29 Een boodschap van vermaning en smeekbede
Dit hoofdstuk is gebaseerd op de eerste brief aan de Corinthiërs
De eerste brief aan de gemeente te Corinthe werd door Paulus gedurende het laatste deel van zijn verblijf te Efeze geschreven. Voor geen anderen had hij een diepere belangstelling gevoeld of meer onvermoeibare arbeid aangewend dan voor de gelovigen in Corinthe. Gedurende anderhalf jaar had hij onder hen gewerkt, hen naar de gekruisigde en opgestane Heiland verwezen als de enige weg tot behoud, en er bij hen op aangedrongen onvoorwaardelijk op de herscheppende macht van Zijn genade te vertrouwen. Alvorens degenen die een christelijke belijdenis aflegden, in de gemeenschap der gelovigen op te nemen, was Paulus zo behoedzaam geweest hun bijzonder onderricht te geven over de rechten en plichten van de christen, en hij had er ernstig naar gestreefd hen in het getrouw vervullen van hun doopbeloften behulpzaam te zijn.
Paulus had een levendig besef van de strijd die iedere ziel moet voeren met de machten van de boze, welke onophoudelijk hen proberen te misleiden en te verleiden. Onvermoeid heeft hij gewerkt om de nog jeugdigen in het geloof te sterken en te vormen. Hij had hun dringend verzocht zich volledig aan God over te geven, omdat hij wist dat, indien de ziel faalt in haar overgave, de zonde niet is overwonnen, de begeerte en hartstochten nog steeds strijden om de overhand te verkrijgen, en de verleidingen het geweten vertroebelen.
De overgave moet volledig zijn. Iedere zwakke, twijfelende, worstelende ziel die zich volkomen aan God overgeeft, wordt in directe verbinding gebracht met machten die hem in staat stellen om te overwinnen. De hemel staat hem ter zijde, en in alle tijden van aanvechting of beproeving heeft hij ondersteuning en hulp van weldoende engelen. De leden van de gemeente te Corinthe waren omgeven door afgoderij en zingenot in de meest verleidende vorm. Zolang de apostel bij hen was, oefenden deze invloeden slechts weinig macht over hen uit. Paulus' onwrikbaar geloof, zijn innige gebeden en ernstige woorden van onderricht, en bovenal zijn godvruchtige levenswandel, hadden hen geleerd zichzelf om Christus' wil te verloochenen, liever dan zich te verblijden in de genietingen der zonde.
Na het vertrek van Paulus deden zich echter ongunstige omstandigheden gelden.
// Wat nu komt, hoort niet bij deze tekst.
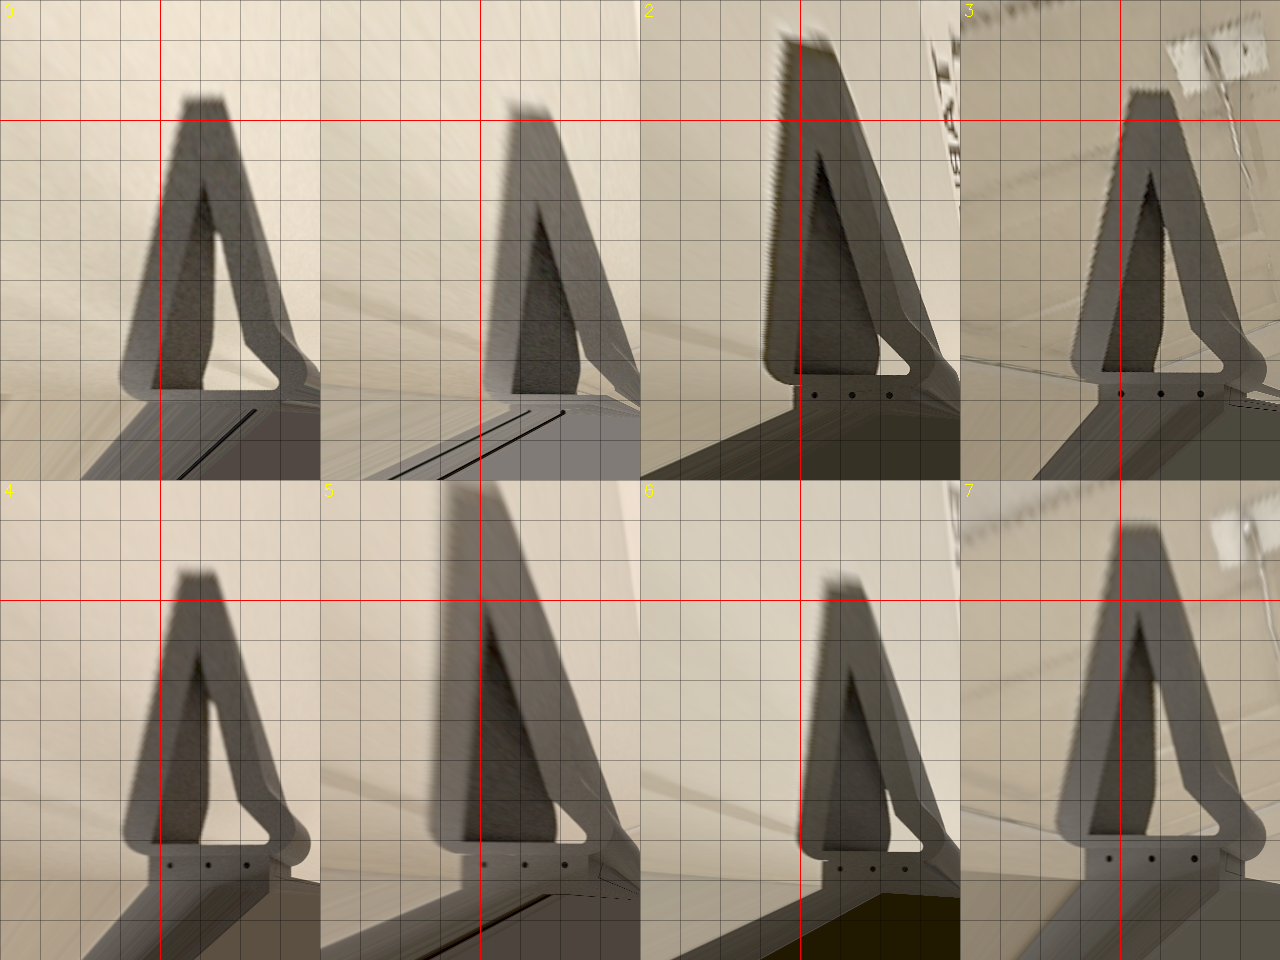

Tussen de tarwe vertoonde zich het door de vijand gezaaide onkruid, dat weldra zijn kwade vruchten begon af te werpen. Voor de gemeente te Corinthe was dit een zware tijd van beproeving. De apostel was niet meer bij hen om hun geloofsijver aan te vuren en hen bij hun pogingen om in overeenstemming met Gods wil te leven, te ondersteunen. Langzamerhand werden velen zorgeloos en onverschillig, en gaven zij zich over aan natuurlijke lusten en neigingen. Hij die hen zo dikwijls had gemaand om naar hogere idealen van reinheid en oprechtheid te streven, was niet meer bij hen; en niet weinigen die ten tijde van hun bekering hun slechte gewoonten hadden prijsgegeven, keerden nu naar de onterende zonden van het heidendom terug.
Paulus had onomwonden aan de gemeente geschreven, en hen voorgehouden dat zij “niet moesten omgaan" met leden die in de zonden volhardden. Maar veel gelovigen verdraaiden deze woorden van vermaning van de apostel en in hun spitsvondigheid verontschuldigden zij zichzelf dat zij zijn onderricht hadden veronachtzaamd.
Paulus had van de gemeente een brief ontvangen waarin hem over verschillende zaken van belang om raad werd gevraagd, maar waarin niets werd gezegd omtrent de grove zonden die onder hen heersten. De apostel had echter door de Heilige Geest krachtig de indruk bekomen dat de ware toestand van de gemeente geheim werd gehouden, en dat dit schrijven een pogen was om hem beweringen te ontlokken, die de schrijvers ten dienste van hun eigen doelstellingen konden uitleggen.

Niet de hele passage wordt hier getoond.